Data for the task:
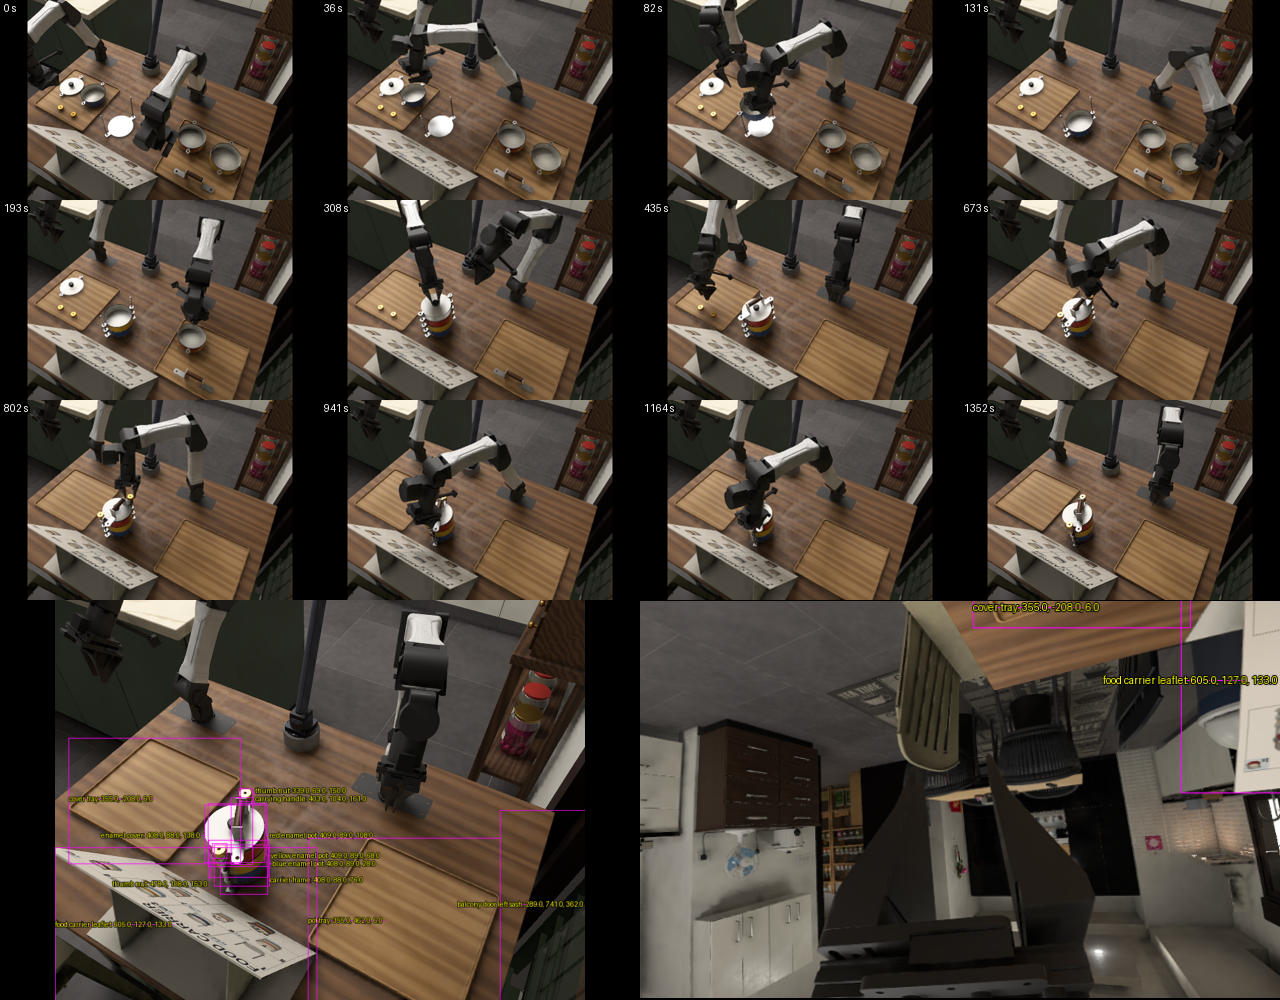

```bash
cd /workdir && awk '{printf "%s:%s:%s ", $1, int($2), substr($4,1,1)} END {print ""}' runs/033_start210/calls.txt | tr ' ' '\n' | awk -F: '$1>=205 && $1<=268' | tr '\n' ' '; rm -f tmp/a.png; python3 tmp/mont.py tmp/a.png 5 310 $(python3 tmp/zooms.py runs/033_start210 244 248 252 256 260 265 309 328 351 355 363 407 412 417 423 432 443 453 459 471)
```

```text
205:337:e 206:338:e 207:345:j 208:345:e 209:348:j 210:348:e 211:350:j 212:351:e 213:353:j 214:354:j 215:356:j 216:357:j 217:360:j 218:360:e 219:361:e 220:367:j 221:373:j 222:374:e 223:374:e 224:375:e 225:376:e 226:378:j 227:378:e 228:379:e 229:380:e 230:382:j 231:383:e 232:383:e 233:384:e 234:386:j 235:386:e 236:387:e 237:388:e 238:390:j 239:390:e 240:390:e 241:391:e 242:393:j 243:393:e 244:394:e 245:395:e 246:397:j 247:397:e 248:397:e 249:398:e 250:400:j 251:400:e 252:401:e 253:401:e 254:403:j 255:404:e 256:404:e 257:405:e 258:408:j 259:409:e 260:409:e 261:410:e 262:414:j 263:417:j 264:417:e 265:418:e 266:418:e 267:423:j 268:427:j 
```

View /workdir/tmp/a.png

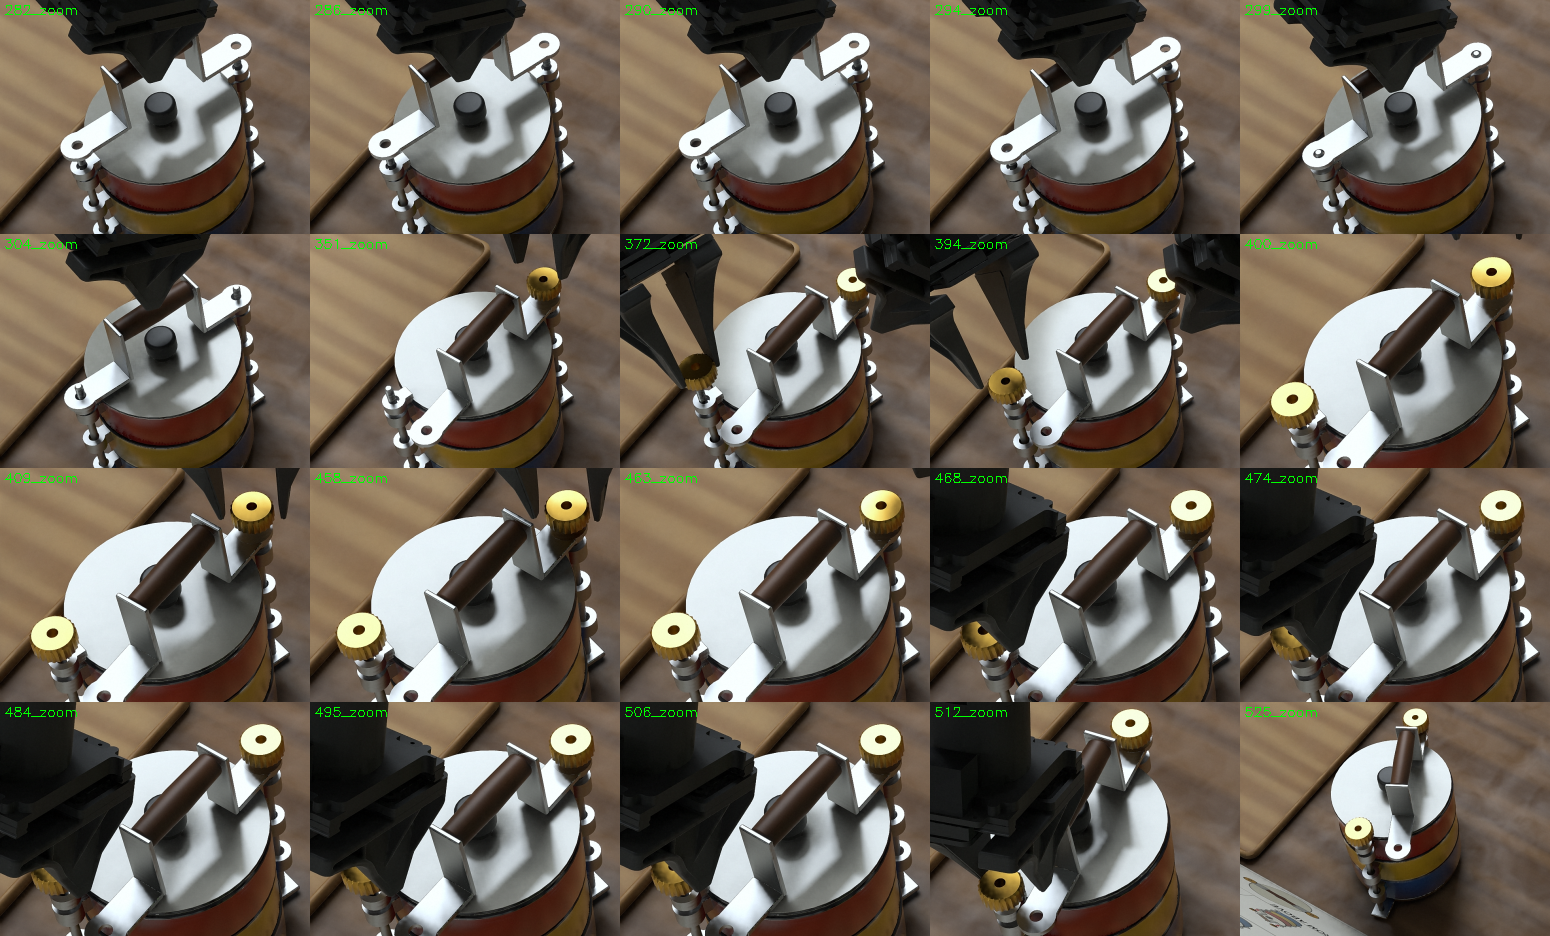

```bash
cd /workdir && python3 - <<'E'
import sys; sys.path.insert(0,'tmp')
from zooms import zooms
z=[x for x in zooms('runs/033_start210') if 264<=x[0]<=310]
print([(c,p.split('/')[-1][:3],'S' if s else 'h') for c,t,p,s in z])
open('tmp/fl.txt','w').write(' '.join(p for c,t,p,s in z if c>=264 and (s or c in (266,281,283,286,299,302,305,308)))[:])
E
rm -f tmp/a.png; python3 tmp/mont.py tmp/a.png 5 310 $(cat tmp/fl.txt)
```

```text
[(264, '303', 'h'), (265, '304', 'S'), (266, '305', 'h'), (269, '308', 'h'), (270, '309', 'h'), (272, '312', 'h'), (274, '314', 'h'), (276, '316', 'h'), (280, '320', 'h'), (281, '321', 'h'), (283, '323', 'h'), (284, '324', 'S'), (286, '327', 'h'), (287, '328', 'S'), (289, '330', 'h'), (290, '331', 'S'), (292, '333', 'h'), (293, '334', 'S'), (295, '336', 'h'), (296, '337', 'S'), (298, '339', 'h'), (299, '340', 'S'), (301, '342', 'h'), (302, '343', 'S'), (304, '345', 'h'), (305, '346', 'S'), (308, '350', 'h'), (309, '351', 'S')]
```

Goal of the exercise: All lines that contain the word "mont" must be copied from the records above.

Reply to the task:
cd /workdir && awk '{printf "%s:%s:%s ", $1, int($2), substr($4,1,1)} END {print ""}' runs/033_start210/calls.txt | tr ' ' '\n' | awk -F: '$1>=205 && $1<=268' | tr '\n' ' '; rm -f tmp/a.png; python3 tmp/mont.py tmp/a.png 5 310 $(python3 tmp/zooms.py runs/033_start210 244 248 252 256 260 265 309 328 351 355 363 407 412 417 423 432 443 453 459 471)
rm -f tmp/a.png; python3 tmp/mont.py tmp/a.png 5 310 $(cat tmp/fl.txt)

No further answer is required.